It is stated that the masjid was built when a room located above the gate of the Çuhacılar Inn was converted into a masjid by İğneci Hacı Hasan Agha.
Mentioned inn was built by Nevşehirli İbrahim Pasha; it was rented out by foundations and the mosque was used outside the inn.
According to the Istanbul Encyclopedia, the masjid remained inside the building when the inn was built; in addition, Avadis Mesropyan, who was born in 1893 and came to Istanbul in 1904 and who had been a coffeehouse owner in the Çuhacılar Inn for many years, stated that the masjid was open for worship during the First World War (until 1914), had two sections with a lower and upper section, and was later closed and added to the inn as two rooms.

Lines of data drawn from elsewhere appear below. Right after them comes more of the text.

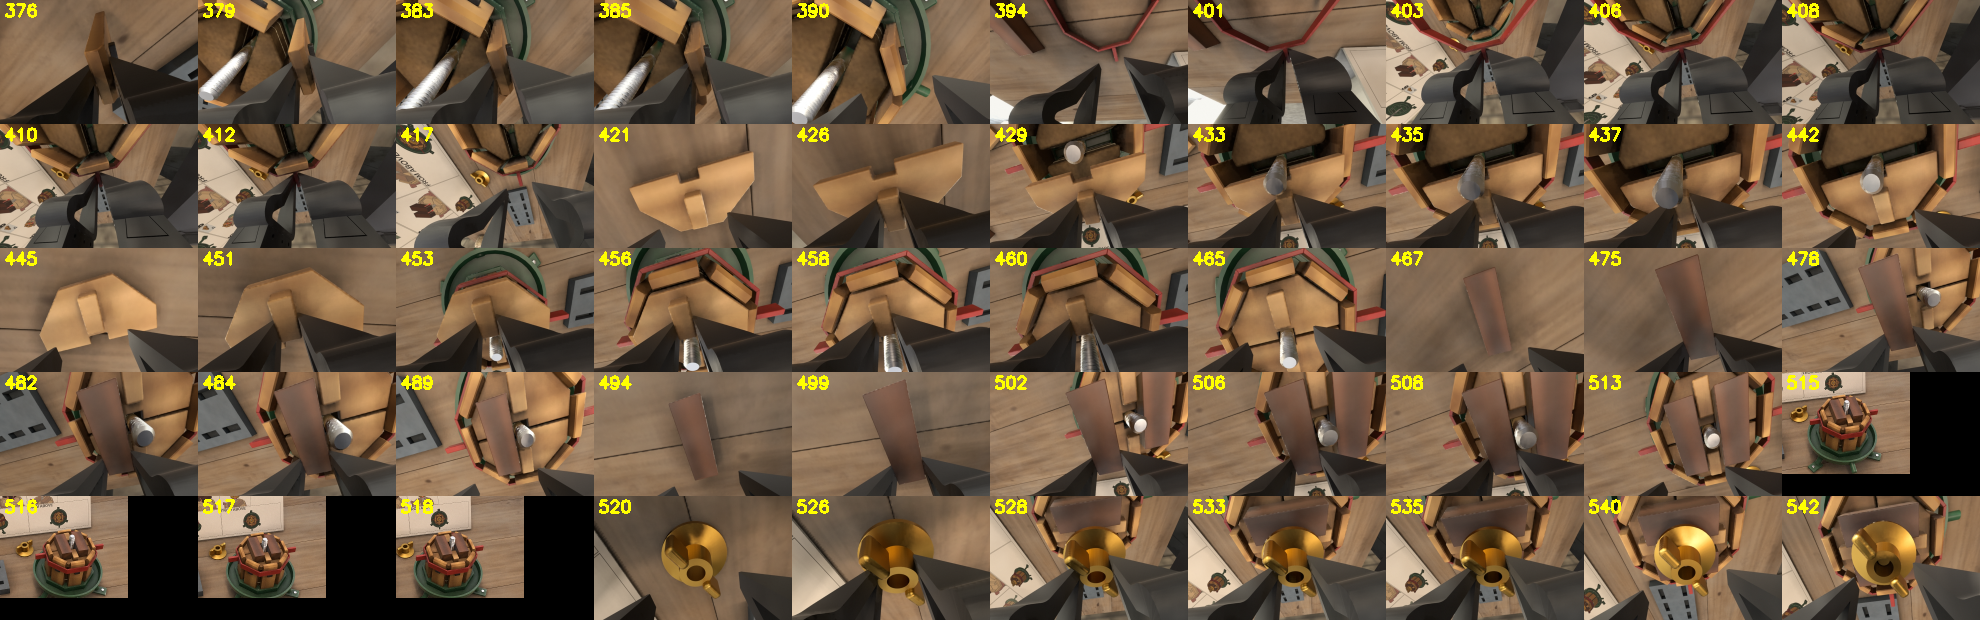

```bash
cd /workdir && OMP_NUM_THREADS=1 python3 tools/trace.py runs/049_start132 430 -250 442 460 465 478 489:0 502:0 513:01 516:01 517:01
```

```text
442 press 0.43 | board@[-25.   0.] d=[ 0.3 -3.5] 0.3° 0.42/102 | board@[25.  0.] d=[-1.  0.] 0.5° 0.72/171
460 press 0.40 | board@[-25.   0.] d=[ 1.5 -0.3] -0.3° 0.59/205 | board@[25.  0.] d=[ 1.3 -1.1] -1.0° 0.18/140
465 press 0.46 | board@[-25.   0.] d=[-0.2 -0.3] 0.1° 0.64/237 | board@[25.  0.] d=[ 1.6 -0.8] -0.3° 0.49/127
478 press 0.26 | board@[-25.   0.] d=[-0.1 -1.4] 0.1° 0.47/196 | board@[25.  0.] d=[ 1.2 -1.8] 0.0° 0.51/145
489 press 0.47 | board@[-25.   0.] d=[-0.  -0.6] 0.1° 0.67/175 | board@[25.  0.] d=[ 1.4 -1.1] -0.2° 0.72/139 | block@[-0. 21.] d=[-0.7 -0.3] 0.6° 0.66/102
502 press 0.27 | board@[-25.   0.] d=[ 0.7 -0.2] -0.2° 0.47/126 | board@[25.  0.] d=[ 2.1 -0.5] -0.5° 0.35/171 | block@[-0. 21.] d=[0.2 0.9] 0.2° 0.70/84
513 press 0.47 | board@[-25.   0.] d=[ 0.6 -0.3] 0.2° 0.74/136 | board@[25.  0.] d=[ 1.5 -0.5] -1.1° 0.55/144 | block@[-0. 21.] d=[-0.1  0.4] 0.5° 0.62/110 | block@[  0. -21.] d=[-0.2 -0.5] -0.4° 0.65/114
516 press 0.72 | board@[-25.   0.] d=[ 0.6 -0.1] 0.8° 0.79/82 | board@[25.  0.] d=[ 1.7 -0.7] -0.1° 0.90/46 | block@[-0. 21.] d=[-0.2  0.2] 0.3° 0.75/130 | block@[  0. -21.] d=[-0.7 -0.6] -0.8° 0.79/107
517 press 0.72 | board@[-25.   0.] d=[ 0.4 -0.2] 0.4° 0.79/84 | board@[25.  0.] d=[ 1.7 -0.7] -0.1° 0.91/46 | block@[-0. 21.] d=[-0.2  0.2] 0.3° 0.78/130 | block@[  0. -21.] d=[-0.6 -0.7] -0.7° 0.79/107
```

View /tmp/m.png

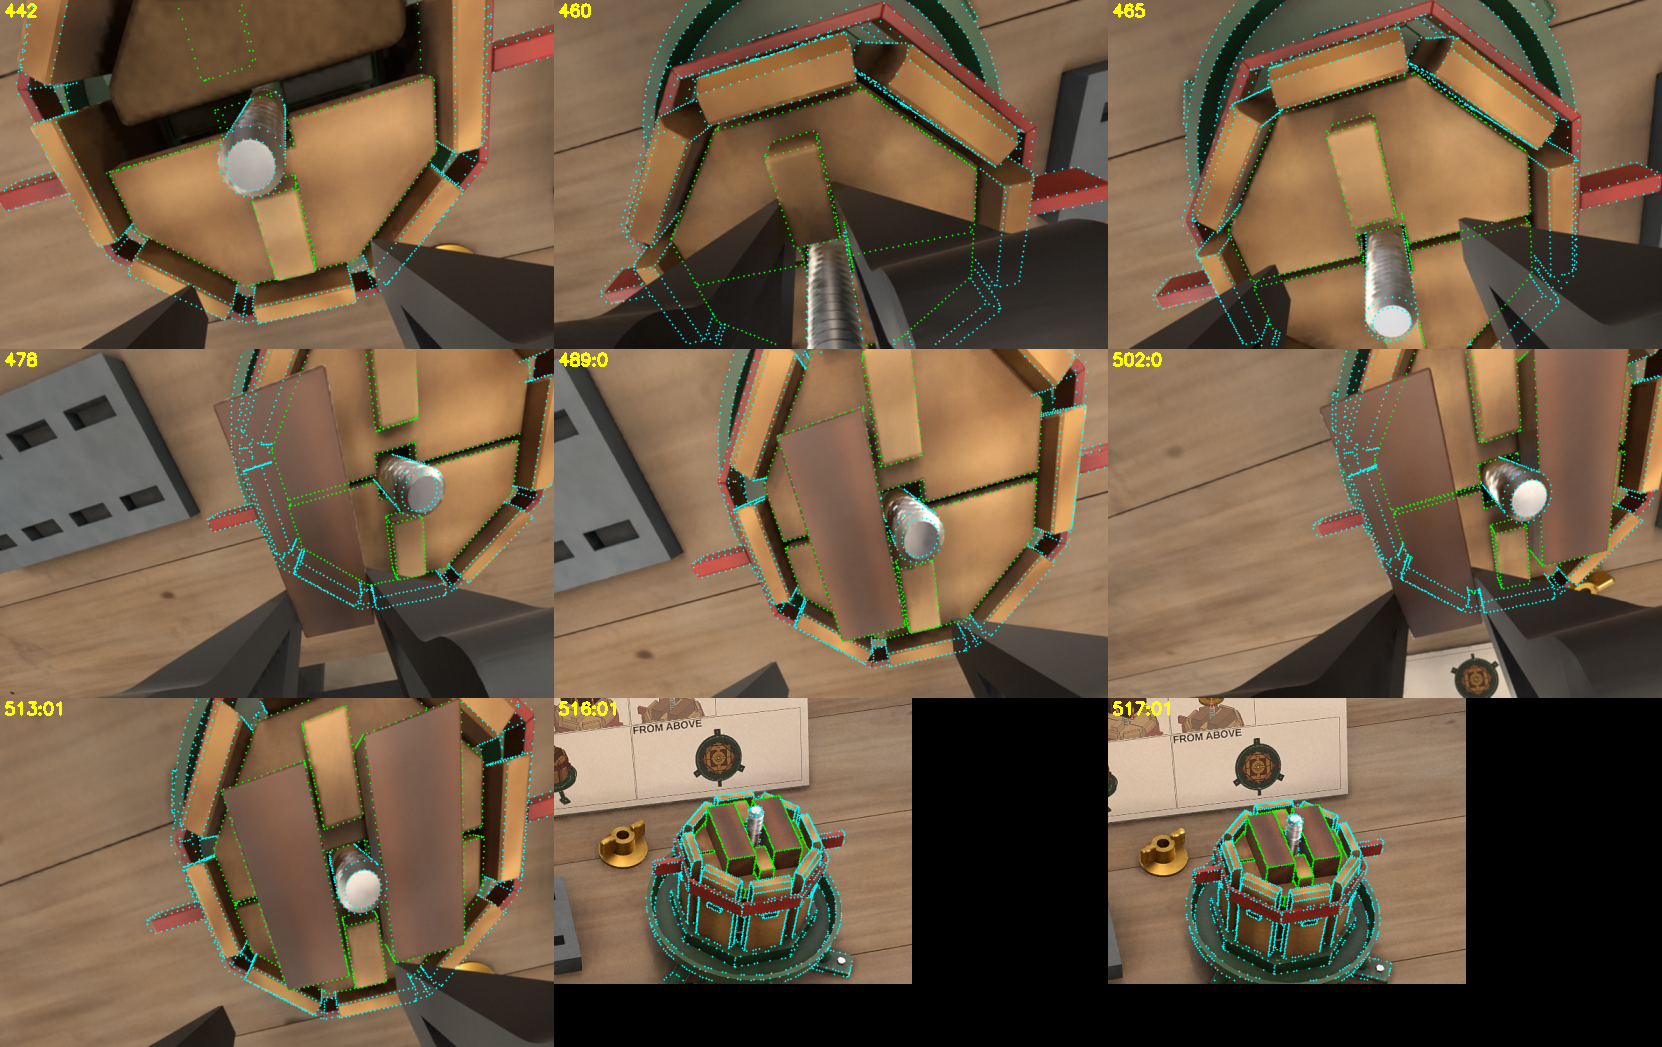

In 1964, there was a bedstead manufacturing facility in the lower part of the old mosque and a foundry workshop in the upper part, while the iron railing and the place of call to prayer facing the street remained standing.
- Prominent features
The mosque is a small building located in the Grand Bazaar, accessed by stairs.
On the lower floor there is a small area and a place for ablution; on the upper floor there is the main part of the mosque.
Its walls, mihrab and minbar are decorated with tiles; its pulpit is made of carefully crafted wood.
There are two domes in the building, and the women gallery is reached on a single wooden pole.